Le prix Nobel d'économie, qui a visité plusieurs fois la Chine, a déclaré que 2014 serait la dernière année où les Etats-Unis pourraient prétendre être la plus grande puissance économique au monde et que 2015 serait le début du "siècle chinois".

"La Chine débute 2015 avec une position dominante, une place qu'elle occupera probablement pendant très longtemps, sinon pour toujours. Ce faisant, elle revient à la position qu'elle a occupée pendant la majeure partie de l'histoire humaine", écrit-il.

Mais pour d'autres analystes, il ne s'agit-là que d'une illusion.

Même si la Chine venait à devancer les Etats-Unis pour se hisser au rang de première puissance économique mondiale, et cela nécessiterait des mesures exactes, ce qui est pour l'instant loin d'être le cas, il y aurait un risque de surinterprétation, pouvant conduire à de l'exaltation ou à de l'appréhension, ce qui serait inutile, selon des experts.

Il n'y aurait pas lieu de s'inquiéter si la Chine venait à supplanter les Etats-Unis sur le plan de la production économique, mais il serait bien plus choquant et étrange qu'un pays avec une main-d'œuvre si nombreuse et si travailleuse continue de produire moins, selon eux.

Même scepticisme de la part des internautes chinois : un sondage récent mené par Xinhua International et Tencent, le géant chinois de l'internet, montre que 53% des 65.000 personnes interrogées ne pensent pas que 2015 marquera l'avènement du "siècle chinois".

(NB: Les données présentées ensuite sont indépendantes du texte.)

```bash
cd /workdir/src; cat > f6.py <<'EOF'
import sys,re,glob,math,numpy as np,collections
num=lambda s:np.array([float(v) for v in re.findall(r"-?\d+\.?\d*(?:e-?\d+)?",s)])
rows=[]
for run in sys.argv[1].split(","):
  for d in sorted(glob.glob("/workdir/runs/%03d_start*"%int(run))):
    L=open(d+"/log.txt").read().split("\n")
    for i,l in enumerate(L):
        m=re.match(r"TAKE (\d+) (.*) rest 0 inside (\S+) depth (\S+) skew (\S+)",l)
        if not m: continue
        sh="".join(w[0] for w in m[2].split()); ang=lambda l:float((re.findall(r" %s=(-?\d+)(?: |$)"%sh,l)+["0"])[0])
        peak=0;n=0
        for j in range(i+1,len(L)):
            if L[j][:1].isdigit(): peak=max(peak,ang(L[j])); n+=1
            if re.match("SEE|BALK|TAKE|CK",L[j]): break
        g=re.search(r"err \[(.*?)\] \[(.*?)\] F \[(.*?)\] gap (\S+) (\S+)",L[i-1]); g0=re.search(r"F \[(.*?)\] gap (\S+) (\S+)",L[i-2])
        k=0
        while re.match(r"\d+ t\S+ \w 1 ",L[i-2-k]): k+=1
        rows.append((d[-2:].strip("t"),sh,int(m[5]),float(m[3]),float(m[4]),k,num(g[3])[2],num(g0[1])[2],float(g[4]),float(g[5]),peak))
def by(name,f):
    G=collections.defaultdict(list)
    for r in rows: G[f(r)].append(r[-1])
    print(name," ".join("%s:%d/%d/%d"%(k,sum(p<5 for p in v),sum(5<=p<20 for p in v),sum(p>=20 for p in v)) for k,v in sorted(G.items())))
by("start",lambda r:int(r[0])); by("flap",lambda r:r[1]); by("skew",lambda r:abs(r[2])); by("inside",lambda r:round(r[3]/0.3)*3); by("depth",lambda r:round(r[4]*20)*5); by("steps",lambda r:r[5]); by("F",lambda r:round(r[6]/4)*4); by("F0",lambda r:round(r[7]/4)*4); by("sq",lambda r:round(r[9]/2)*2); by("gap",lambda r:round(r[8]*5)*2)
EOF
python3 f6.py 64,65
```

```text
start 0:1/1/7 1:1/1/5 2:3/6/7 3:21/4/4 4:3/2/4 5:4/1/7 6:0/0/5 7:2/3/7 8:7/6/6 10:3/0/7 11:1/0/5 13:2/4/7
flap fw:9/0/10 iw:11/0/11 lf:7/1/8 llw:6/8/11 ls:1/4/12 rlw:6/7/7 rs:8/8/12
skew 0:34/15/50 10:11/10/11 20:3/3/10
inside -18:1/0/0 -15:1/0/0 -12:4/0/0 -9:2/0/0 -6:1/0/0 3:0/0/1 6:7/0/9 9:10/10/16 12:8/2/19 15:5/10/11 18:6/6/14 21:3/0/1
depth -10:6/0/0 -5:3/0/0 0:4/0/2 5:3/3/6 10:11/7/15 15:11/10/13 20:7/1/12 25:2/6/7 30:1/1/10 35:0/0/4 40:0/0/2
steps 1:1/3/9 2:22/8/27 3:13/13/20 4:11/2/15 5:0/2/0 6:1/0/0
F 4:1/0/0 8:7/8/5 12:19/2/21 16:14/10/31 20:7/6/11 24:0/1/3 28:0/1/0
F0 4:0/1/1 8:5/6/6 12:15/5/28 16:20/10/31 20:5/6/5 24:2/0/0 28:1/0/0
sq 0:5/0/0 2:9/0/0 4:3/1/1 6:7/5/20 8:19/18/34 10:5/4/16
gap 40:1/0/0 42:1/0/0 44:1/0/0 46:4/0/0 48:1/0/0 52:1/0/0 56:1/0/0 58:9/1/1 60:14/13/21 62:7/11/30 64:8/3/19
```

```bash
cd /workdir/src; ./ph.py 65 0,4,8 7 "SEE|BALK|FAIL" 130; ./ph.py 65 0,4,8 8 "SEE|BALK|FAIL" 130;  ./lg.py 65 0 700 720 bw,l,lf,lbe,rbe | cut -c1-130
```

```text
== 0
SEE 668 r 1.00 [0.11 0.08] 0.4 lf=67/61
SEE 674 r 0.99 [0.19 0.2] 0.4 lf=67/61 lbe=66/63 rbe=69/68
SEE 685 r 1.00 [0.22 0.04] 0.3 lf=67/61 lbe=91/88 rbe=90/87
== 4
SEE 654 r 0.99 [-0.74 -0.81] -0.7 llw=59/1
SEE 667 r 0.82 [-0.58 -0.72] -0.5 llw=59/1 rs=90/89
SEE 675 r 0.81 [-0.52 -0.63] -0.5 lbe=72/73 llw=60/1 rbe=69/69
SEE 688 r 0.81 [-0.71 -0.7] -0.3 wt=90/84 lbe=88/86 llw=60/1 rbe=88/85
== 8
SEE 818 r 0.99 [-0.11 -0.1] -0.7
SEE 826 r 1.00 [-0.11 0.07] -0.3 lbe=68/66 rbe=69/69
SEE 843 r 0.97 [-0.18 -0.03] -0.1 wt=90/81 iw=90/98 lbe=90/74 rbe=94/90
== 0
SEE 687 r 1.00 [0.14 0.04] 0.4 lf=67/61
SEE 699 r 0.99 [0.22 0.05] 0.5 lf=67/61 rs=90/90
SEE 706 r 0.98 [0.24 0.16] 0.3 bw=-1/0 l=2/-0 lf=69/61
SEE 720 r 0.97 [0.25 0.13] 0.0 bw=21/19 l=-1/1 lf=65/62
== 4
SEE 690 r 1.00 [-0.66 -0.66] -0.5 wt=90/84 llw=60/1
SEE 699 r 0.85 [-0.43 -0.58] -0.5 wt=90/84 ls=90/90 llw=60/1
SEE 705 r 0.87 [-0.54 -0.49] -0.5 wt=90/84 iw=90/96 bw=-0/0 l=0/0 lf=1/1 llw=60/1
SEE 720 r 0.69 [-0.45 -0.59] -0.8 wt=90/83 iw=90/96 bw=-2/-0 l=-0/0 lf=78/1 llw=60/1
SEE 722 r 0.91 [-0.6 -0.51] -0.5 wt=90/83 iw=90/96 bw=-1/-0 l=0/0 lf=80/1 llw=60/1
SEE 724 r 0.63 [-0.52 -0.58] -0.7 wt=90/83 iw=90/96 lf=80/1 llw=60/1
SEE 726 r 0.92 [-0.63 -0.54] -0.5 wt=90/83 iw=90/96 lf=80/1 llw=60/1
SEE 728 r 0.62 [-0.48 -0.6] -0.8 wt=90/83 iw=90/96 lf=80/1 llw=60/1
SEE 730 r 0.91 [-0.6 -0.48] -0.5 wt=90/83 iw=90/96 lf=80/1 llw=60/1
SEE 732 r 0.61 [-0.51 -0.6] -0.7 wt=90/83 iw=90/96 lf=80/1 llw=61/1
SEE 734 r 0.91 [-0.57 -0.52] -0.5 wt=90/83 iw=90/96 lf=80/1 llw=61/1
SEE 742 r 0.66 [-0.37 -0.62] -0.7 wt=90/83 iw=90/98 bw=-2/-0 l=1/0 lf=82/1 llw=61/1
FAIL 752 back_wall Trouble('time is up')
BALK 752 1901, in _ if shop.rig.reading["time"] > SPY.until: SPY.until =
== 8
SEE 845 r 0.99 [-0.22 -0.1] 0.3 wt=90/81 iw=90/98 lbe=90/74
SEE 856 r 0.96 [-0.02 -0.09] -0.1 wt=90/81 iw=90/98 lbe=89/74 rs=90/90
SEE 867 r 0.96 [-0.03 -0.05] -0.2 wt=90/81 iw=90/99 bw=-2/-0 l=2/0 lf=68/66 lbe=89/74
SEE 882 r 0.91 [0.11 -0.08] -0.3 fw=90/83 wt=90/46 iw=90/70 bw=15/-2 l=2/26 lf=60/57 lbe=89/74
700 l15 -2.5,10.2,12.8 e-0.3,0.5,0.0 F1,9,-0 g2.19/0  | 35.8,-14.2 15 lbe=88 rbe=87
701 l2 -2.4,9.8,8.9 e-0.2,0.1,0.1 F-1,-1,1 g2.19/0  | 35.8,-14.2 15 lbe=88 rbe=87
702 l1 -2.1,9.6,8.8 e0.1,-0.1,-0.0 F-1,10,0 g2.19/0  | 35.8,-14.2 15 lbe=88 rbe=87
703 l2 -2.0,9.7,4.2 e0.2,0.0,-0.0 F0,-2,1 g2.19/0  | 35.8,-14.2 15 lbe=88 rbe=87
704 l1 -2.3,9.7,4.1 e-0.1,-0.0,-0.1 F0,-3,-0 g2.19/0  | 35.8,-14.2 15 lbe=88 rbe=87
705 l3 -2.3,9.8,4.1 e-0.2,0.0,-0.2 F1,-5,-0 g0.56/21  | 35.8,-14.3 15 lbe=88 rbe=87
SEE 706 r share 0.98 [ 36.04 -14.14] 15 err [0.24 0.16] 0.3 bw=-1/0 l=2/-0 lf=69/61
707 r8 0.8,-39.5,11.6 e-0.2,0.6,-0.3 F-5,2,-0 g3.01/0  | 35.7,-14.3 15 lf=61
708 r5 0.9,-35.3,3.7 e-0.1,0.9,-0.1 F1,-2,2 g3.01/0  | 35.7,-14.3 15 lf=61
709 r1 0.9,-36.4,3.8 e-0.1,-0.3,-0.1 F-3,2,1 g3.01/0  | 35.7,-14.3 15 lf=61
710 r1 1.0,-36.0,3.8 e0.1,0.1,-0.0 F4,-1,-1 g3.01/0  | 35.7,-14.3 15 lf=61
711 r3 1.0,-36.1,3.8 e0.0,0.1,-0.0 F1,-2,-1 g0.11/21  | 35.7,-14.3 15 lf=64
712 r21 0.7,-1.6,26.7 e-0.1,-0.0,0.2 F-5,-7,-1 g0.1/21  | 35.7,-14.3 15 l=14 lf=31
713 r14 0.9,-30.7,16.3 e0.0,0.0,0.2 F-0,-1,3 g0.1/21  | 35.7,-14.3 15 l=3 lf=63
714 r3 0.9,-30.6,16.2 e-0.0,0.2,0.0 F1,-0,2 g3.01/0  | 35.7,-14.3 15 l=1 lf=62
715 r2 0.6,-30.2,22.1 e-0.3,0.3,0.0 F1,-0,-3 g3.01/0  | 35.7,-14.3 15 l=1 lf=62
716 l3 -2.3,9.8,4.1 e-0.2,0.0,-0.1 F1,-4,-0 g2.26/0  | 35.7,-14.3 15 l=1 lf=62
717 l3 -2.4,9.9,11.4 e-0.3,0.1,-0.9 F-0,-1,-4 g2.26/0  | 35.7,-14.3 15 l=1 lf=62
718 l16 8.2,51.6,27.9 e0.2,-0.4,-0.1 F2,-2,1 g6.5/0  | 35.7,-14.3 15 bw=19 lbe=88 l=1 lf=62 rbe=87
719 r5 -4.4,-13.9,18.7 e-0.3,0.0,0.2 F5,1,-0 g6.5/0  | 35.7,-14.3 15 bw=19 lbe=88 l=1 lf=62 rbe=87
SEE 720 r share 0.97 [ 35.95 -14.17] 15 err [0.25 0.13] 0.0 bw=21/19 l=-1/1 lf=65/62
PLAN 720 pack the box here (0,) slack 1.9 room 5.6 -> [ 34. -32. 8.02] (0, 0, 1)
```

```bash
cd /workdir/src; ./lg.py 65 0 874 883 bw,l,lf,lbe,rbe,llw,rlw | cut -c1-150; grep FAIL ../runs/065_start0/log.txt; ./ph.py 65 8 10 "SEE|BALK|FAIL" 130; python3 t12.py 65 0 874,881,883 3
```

Selon ce sondage, 63% des internautes interrogés pensent que la Chine devrait continuer à se concentrer sur la promotion de son développement économique et sur l'amélioration du niveau de vie de sa population.

"[Devenir la première économie mondiale] n'est pas la priorité absolue de la Chine à l'heure où notre PIB par habitant n'est qu'un tiers de celui de l'Europe (de l'Ouest) et un quart de celui des Etats-Unis et où il reste un long chemin à parcourir pour réduire le fossé actuel des inégalités au sein de la population", commente un internaute chinois.

UNE SITUATION GAGNANT-GAGNANT

La montée en puissance de l'économie chinoise conduira-t-elle à une rivalité entre Beijing et Washington ? Contrairement à ce que redoutent de nombreux Américains, Joseph Stiglitz affirme que la croissance de la Chine est "complémentaire" à celle des Etats-Unis.

"Nous ne pouvons pas changer ces réalités économiques. Mais si nous y répondons de la mauvaise manière, nous risquons une réaction brutale qui aboutira soit à un dysfonctionnement du système mondial, soit à un ordre mondial qui ne sera clairement pas ce que nous aurions voulu", averti l'économiste américain.

"Si [la Chine] se développe plus vite, elle achètera plus de nos produits et nous prospérerons", prédit-il.

De nombreux Chinois estiment qu'une puissance américaine forte profite à leur pays, de la même façon qu'une Chine forte est dans l'intérêt des Etats-Unis.

Même s'il serait illusoire de s'imaginer qu'il n'y ait pas de tensions entre les deux pays, il n'est pas insensé de conclure que leurs engagements ne vont pas forcément dégénérer en confrontation et en tragédie, surtout si l'on prend en compte l'approfondissement constant de la mondialisation et la convergence croissante de leurs intérêts, affirment des experts chinois.

"Un monde en pleine croissance sera un monde plus propre, plus sain et plus instruit. Près d'un cinquième de la population mondiale vit en Chine. Mieux les Chinois se porteront, mieux [l'ensemble de la population mondiale] ira. Lorsque d'autres nations prospéreront, l'Amérique ne sera pas la plus pauvre", a estimé le chroniqueur du Boston Globe, Jeff Jacoby, dans son article "Une Chine en bonne santé est dans l'intérêt de l'Amérique".

Un nouvel ordre politique et économique mondial est en train de se former, ce qui donne lieu à de nouvelles réalités économiques. "Nous devons profiter de ce moment où la Chine devient la plus grande économie mondiale pour 'réorienter' notre politique étrangère en mettant fin à la politique d'endiguement", conclut M. Stiglitz.